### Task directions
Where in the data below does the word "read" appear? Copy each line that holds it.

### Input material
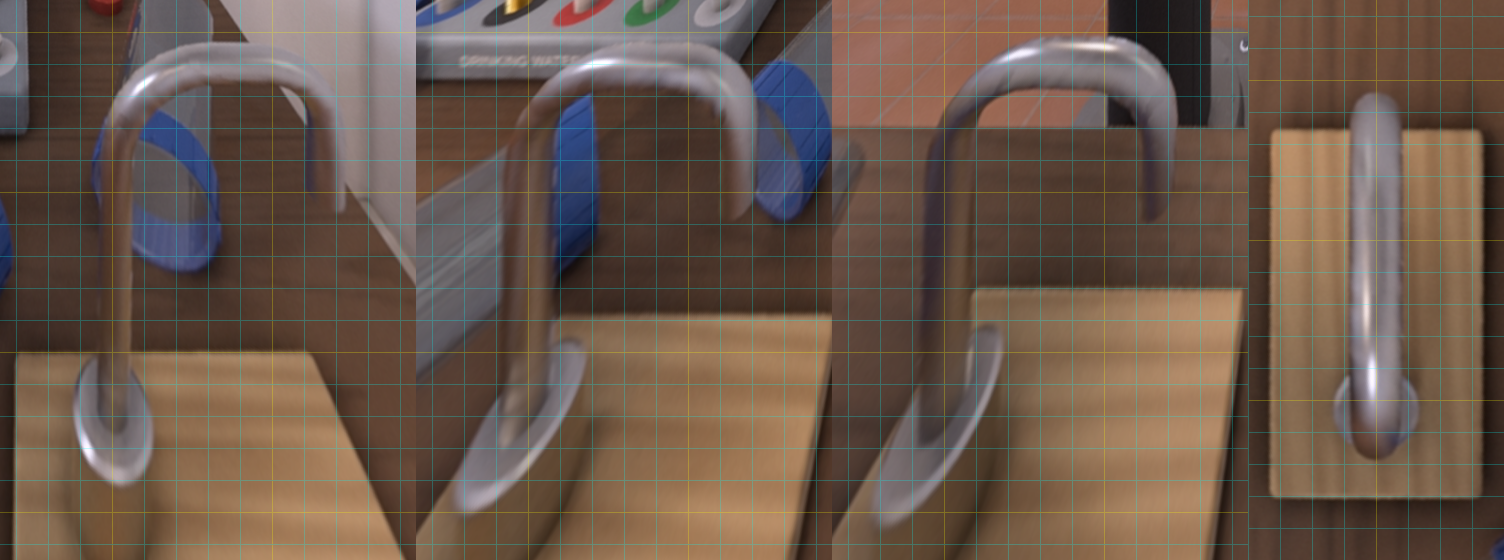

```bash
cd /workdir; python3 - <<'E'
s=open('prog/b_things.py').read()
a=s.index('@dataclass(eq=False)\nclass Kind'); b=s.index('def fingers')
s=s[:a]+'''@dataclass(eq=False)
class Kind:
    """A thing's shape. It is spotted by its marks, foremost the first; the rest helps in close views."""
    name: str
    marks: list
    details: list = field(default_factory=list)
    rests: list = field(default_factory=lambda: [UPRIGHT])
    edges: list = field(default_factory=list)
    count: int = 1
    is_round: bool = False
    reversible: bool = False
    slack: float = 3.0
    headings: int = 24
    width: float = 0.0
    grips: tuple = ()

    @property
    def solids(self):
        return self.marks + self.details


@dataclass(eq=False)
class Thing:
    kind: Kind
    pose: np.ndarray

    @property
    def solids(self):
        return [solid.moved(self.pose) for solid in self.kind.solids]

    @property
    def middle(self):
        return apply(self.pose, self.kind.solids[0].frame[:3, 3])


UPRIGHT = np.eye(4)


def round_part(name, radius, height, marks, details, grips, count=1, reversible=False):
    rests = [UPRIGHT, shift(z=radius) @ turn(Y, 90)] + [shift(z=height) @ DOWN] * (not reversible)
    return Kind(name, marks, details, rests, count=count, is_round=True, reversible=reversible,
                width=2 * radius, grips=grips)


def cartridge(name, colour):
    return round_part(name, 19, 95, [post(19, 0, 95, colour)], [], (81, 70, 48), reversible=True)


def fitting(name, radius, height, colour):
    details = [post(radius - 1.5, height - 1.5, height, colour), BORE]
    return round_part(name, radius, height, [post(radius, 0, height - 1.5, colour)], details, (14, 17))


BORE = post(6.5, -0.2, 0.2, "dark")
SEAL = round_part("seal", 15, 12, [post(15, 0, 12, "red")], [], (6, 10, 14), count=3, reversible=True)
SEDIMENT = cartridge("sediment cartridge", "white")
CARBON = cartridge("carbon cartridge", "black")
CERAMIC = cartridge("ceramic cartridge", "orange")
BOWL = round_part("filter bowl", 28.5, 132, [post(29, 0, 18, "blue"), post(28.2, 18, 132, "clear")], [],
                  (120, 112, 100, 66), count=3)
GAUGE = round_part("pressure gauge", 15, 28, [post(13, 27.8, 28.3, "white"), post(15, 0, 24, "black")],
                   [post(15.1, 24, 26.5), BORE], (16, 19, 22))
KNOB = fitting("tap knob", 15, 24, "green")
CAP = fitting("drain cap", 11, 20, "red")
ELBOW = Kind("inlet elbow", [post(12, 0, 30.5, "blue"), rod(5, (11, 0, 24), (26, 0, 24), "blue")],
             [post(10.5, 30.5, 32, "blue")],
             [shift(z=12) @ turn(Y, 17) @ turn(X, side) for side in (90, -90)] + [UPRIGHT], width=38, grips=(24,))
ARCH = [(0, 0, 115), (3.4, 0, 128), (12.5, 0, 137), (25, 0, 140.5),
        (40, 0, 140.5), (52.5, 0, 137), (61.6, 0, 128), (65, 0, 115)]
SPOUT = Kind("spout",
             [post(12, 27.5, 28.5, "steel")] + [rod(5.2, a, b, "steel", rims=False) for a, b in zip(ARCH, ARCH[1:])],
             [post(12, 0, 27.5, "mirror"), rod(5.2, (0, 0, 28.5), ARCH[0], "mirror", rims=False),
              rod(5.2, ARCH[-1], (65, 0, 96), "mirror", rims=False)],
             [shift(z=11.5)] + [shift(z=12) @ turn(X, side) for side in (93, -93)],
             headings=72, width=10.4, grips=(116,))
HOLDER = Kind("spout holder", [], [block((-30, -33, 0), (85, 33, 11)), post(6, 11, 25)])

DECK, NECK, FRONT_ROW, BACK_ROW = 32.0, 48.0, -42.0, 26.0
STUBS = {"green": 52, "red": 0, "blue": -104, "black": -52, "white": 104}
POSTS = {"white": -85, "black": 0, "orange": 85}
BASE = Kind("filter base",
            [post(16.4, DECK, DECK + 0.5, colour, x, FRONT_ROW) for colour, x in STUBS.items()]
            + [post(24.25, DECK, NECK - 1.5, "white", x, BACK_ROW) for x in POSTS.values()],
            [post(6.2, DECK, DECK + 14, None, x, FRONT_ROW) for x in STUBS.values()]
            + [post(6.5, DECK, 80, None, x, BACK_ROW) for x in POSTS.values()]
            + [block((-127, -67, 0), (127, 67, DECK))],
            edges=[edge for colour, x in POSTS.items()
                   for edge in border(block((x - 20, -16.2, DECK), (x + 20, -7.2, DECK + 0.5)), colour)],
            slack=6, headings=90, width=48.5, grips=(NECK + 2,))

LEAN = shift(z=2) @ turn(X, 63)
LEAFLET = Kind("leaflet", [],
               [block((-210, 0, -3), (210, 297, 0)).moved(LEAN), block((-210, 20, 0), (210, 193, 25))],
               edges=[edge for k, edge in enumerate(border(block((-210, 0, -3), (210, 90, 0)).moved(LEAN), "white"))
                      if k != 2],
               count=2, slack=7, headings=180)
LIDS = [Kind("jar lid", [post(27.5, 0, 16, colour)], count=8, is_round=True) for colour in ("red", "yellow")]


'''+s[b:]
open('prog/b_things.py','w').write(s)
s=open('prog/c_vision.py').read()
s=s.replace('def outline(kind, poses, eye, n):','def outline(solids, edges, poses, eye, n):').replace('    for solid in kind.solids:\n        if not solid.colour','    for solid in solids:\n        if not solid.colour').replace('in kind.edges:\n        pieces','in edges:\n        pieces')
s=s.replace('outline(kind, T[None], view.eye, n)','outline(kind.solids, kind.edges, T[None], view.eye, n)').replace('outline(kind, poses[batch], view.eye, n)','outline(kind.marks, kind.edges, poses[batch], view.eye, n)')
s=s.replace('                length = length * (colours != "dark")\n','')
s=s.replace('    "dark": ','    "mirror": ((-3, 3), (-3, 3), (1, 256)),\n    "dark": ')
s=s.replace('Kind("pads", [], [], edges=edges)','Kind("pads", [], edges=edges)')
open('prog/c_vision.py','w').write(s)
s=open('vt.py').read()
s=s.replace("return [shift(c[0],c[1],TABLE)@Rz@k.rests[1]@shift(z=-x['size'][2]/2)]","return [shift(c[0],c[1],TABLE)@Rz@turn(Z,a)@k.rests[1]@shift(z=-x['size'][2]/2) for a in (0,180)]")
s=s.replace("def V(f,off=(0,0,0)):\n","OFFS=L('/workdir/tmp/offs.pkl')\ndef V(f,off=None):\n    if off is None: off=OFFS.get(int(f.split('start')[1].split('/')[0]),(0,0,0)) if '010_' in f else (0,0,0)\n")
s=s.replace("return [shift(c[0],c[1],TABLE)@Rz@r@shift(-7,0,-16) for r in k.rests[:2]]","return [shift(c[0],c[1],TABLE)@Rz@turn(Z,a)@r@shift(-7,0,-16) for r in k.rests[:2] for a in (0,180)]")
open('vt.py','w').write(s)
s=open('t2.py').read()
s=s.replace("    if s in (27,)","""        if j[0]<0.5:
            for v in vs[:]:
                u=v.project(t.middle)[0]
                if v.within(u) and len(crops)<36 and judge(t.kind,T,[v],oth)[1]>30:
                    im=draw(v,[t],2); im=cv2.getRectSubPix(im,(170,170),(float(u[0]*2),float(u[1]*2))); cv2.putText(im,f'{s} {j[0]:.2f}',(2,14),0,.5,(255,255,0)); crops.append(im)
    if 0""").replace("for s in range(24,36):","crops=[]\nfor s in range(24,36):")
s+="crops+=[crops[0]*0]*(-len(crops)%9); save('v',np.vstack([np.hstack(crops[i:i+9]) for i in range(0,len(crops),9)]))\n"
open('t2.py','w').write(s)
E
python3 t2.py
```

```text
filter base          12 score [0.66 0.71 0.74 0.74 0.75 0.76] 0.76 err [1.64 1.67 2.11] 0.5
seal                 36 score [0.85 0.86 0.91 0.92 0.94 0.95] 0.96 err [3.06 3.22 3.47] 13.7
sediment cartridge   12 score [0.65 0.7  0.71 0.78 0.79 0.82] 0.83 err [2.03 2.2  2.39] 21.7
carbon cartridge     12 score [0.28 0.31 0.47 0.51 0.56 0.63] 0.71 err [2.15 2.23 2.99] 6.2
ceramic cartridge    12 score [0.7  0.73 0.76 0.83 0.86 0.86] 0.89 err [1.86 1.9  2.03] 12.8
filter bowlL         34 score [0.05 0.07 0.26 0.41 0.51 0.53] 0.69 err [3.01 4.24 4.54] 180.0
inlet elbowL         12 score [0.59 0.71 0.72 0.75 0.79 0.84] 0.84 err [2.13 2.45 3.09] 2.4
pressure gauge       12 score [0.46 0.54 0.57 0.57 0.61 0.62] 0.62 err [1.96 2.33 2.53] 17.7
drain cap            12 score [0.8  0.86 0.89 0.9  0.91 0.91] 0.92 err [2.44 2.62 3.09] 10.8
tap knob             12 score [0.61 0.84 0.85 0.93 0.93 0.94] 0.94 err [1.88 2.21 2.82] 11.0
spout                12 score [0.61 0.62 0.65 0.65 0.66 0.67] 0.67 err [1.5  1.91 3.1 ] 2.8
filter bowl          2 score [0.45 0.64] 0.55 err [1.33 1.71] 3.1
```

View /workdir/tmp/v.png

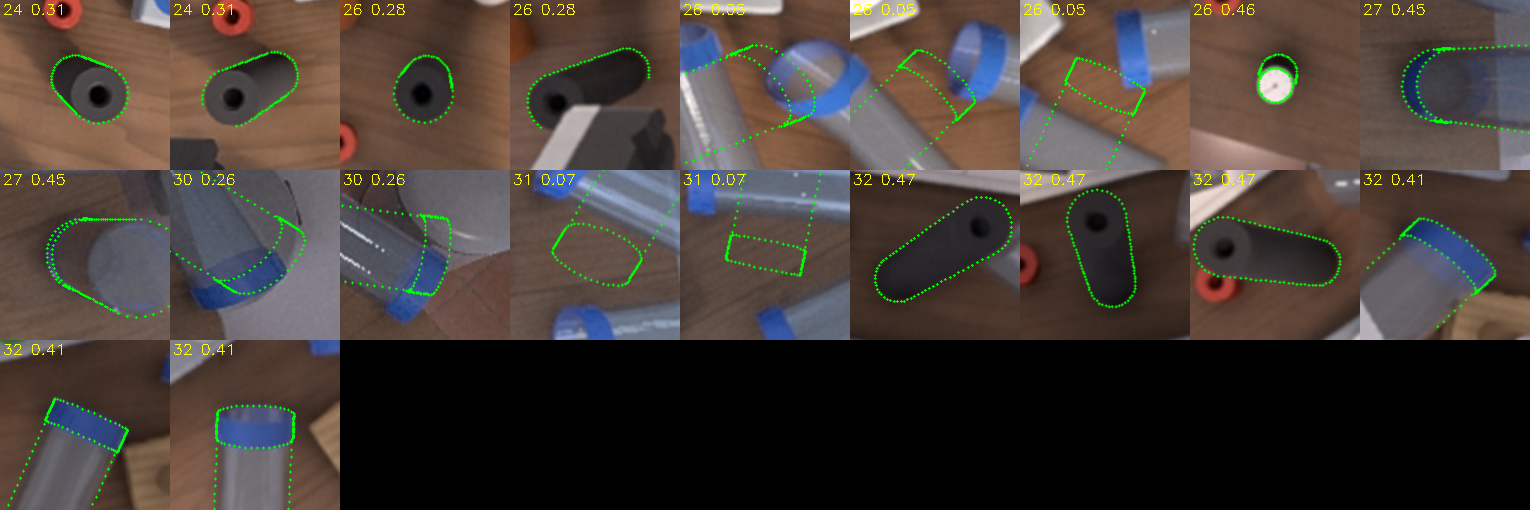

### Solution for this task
s=open('prog/b_things.py').read()
s=open('prog/c_vision.py').read()
s=open('vt.py').read()
s=open('t2.py').read()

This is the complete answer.